Personal information
- Full name: Nicola Profeta Cabrales
- Date of birth: 27 February 2006 (age 20)
- Place of birth: Puerto La Cruz, Venezuela
- Height: 1.79 m (5 ft 10 in)
- Position: Defensive midfielder

Team information
- Current team: Santos
- Number: 72

Youth career
- Centro Gallego
- Garotos de Mello
- Ciudad Vinotinto
- 2017–2023: Deportivo Cali
- 2024–: Santos

Senior career*
- Years: Team / Apps / (Gls)
- 2023–2024: Deportivo Cali / 2 / (0)
- 2024–: Santos / 0 / (0)

International career^{‡}
- 2022: Colombia U15 / 3 / (0)
- 2023: Colombia U17 / 4 / (0)
- 2023: Venezuela U17 / 4 / (1)
- 2024–: Venezuela U20 / 9 / (1)
- 2023–: Venezuela / 0 / (0)

= Nicola Profeta =

Venezuelan footballer (born 2006)

Nicola Profeta Cabrales (born 27 February 2006) is a Venezuelan footballer who plays as a defensive midfielder for Brazilian club Santos and the Venezuela national team.

==Early life==
Profeta was born in Puerto La Cruz in the Venezuelan state of Anzoátegui to a Venezuelan mother and a father with Italian citizenship.

==Club career==
===Deportivo Cali===
Having taken an interest in football from the age of three, Profeta began his career in his native Venezuela with academy sides Centro Gallego de Puerto La Cruz, Garotos de Mello PG and Ciudad Vinotinto FC. In 2017, his family travelled to neighbouring Colombia for a vacation, and while in the country they decided to stay, due to the Crisis in Venezuela. Shortly after making the stay permanent, Profeta joined the academy of professional side Deportivo Cali.

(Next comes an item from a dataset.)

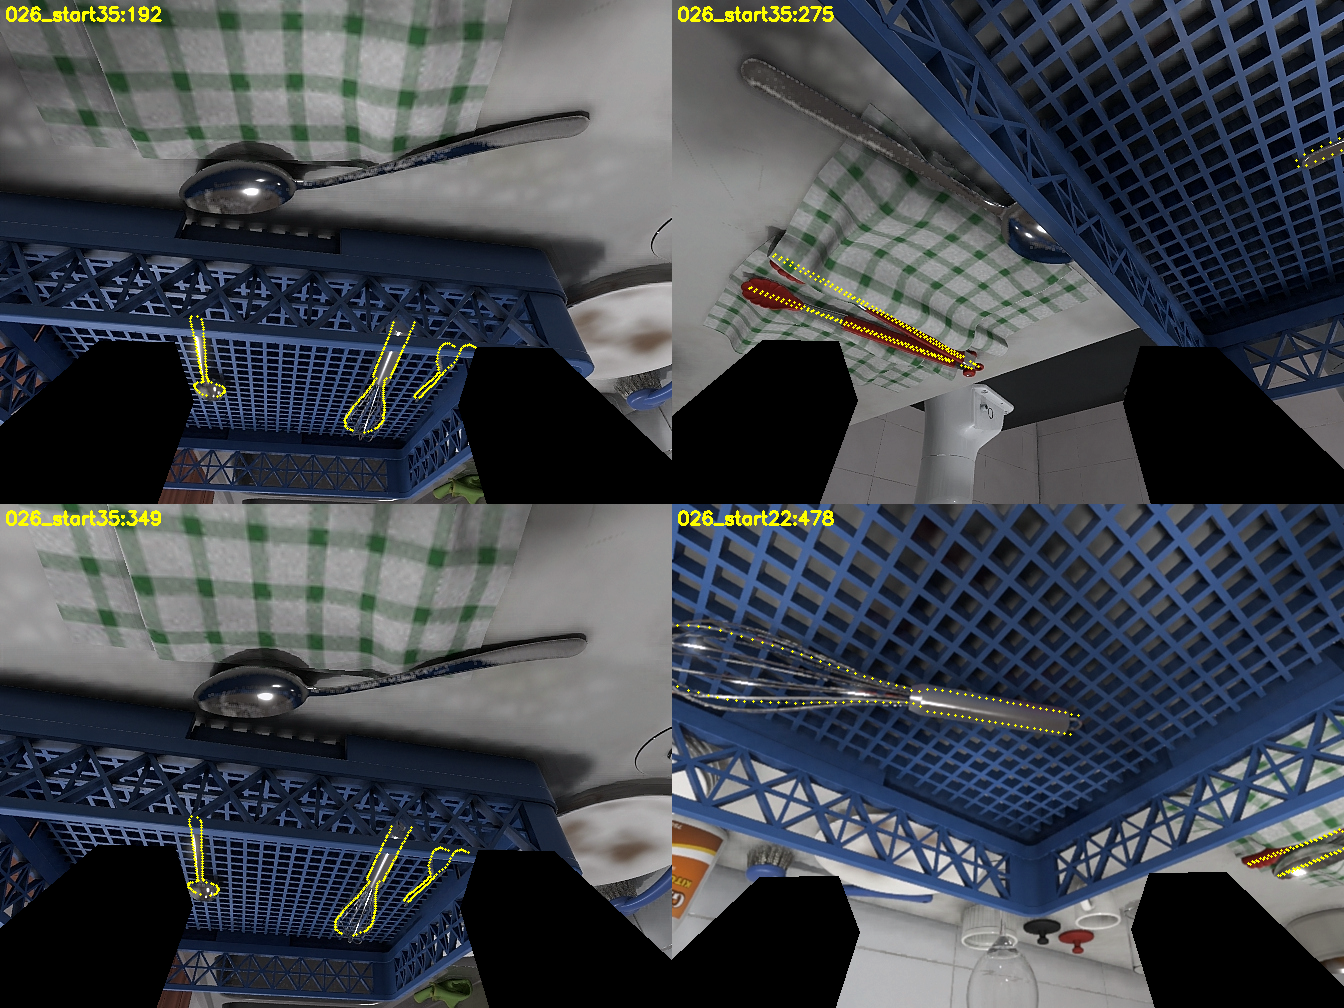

Profeta made his professional debut with Deportivo Cali on 29 November 2023, coming on as a second-half substitute for Juan Castilla in a 2–0 home loss to Deportes Tolima.

===Santos===
On 7 March 2024, Profeta agreed to a deal with Brazilian club Santos, but his registration was not made on time as the Profeta only had an amateur deal at Deportivo Cali, which delayed the transfer clearance. He was only officially registered in July, and also trained with the first team squad.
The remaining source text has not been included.